I'm trying to solve below exercise in Brezis' Functional Analysis, i.e.,
Let $(\Omega, \mathcal F, \mu)$ be a measure space with $\mu(\Omega) < \infty$. Let $p \in [1, \infty)$ and $j:\mathbb R \to \mathbb R$ be convex.
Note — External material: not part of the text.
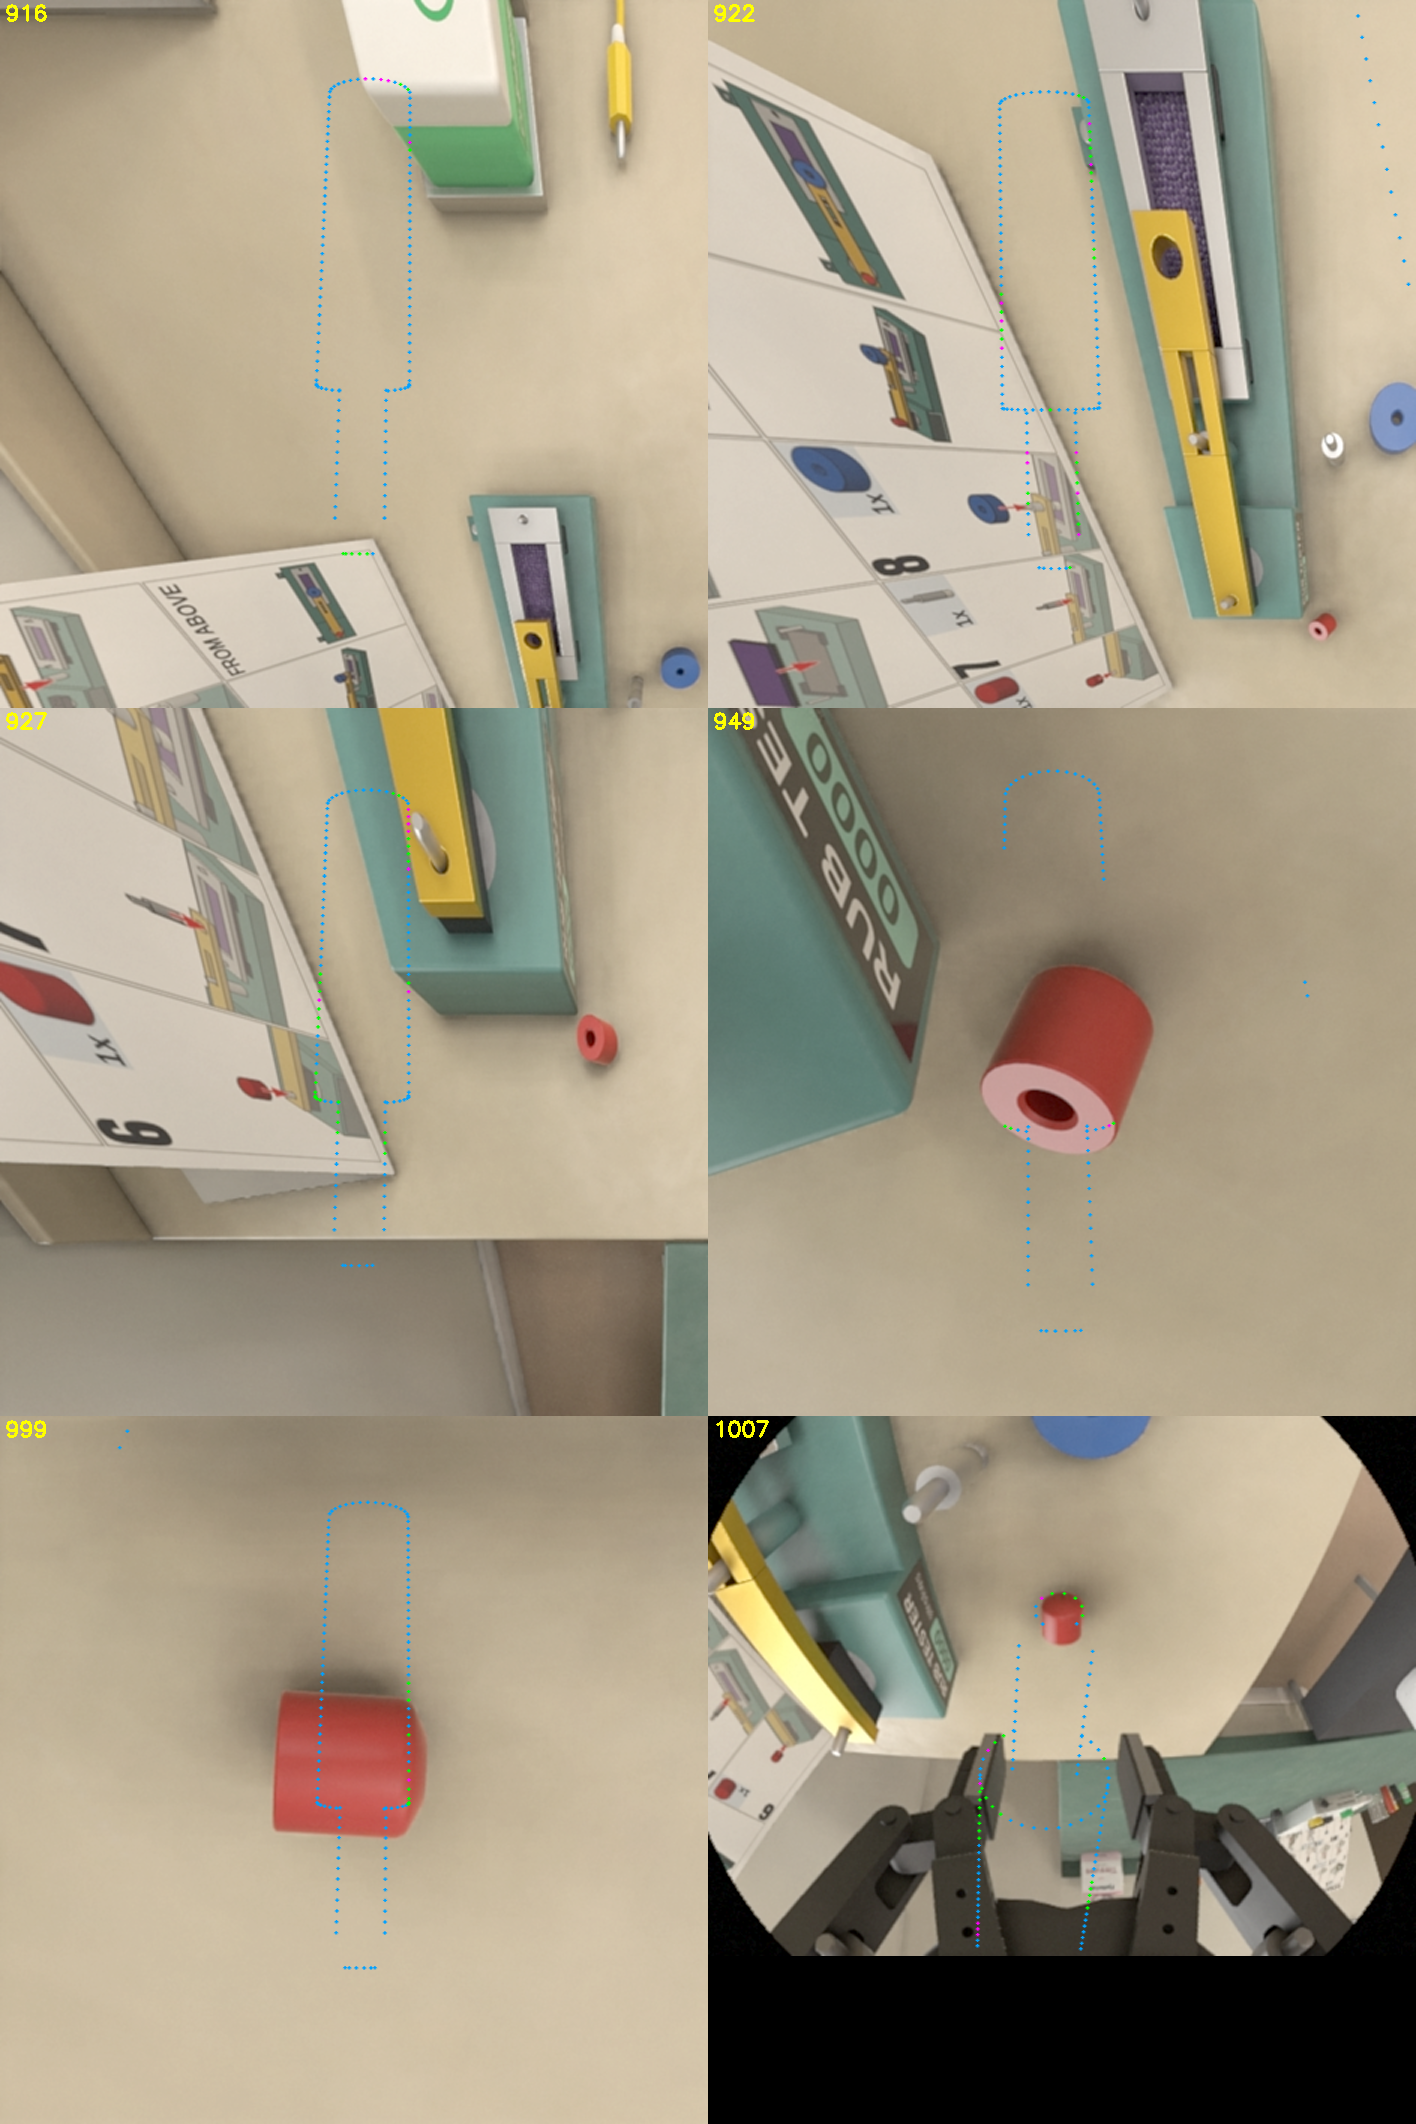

We define $$ J:L^p(\Omega) \to (-\infty,+\infty], u \mapsto \int_\Omega j \circ u. $$ Prove that $J$ is convex and lower semi-continuous.
Could you confirm if my below attempt is correct?
Proof Notice that $\mu(\Omega) < \infty$ and Jensen's inequality imply $J(u)$ is well-defined for every $u \in L^p(\Omega)$. Notice that $L^\infty (\Omega) \subset L^{n+1} (\Omega) \subset L^n (\Omega)$ for all $n \in \mathbb N^*$.
- $J$ is convex.
Let $t \in [0, 1]$ and $u_1, u_2 \in L^p(\Omega)$. By convexity of $j$, $$ j (t u_1 (\omega)+(1-t)u_2(\omega)) \le tj\circ u_1 (\omega)+(1-t) j \circ u_2 (\omega) \quad \forall \omega \in \Omega. $$
Then $$ \int_\Omega j \circ (tu_1+(1-t)u_2) \le t\int_\Omega j \circ u_1 +(1-t) \int_\Omega j \circ u_2. $$
Then $J(tu_1+(1-t)u_2) \le tJ(u_1)+(1-t)J(u_2)$ and thus $J$ is convex.
- $J$ is l.s.c.
First, we assume $j$ is non-negative. Fix $\alpha \in \mathbb R$. To prove that $J$ is l.s.c., it suffices to prove $$ A:=\{u \in L^p(\Omega) : J(u) \le \alpha\} $$ is closed. Let $u_n \in A$ and $u \in L^p(\Omega)$ such that $u_n \to u$ in $L^p$. There is a sub-sequence $\varphi$ of $\mathbb N$ such that $u_{\varphi (n)} \to u$ $\mu$-a.e. Then $j \circ u_{\varphi (n)} \to j \circ u$ $\mu$-a.e. By Fatou's lemma, $$ 0 \le \int j \circ u \le \liminf_n \int j \circ u_{\varphi (n)} \le \alpha. $$
Hence $u \in A$. To solve the general case, we need
Lemma: Any proper convex lower semi-continuous function is bounded from below by a continuous affine function.
By above Lemma, there are $a,b \in \mathbb R$ such that $j' (x) :=j(x) - ax-b \ge 0$ for all $x \in \mathbb R$. Clearly, $j'$ is convex. Let $$ J':L^p(\Omega) \to (-\infty,+\infty], u \mapsto \int_\Omega j' \circ u. $$
As we have just proved above, $J'$ is l.s.c. On the other hand, $J'(u) = J(u) -a \int u \mathrm{~d} \mu-b \mu(\Omega)$. Clearly, $u \mapsto -a \int u \mathrm{~d} \mu-b \mu(\Omega)$ is continuous. Hence $J$ is l.s.c. This completes the proof.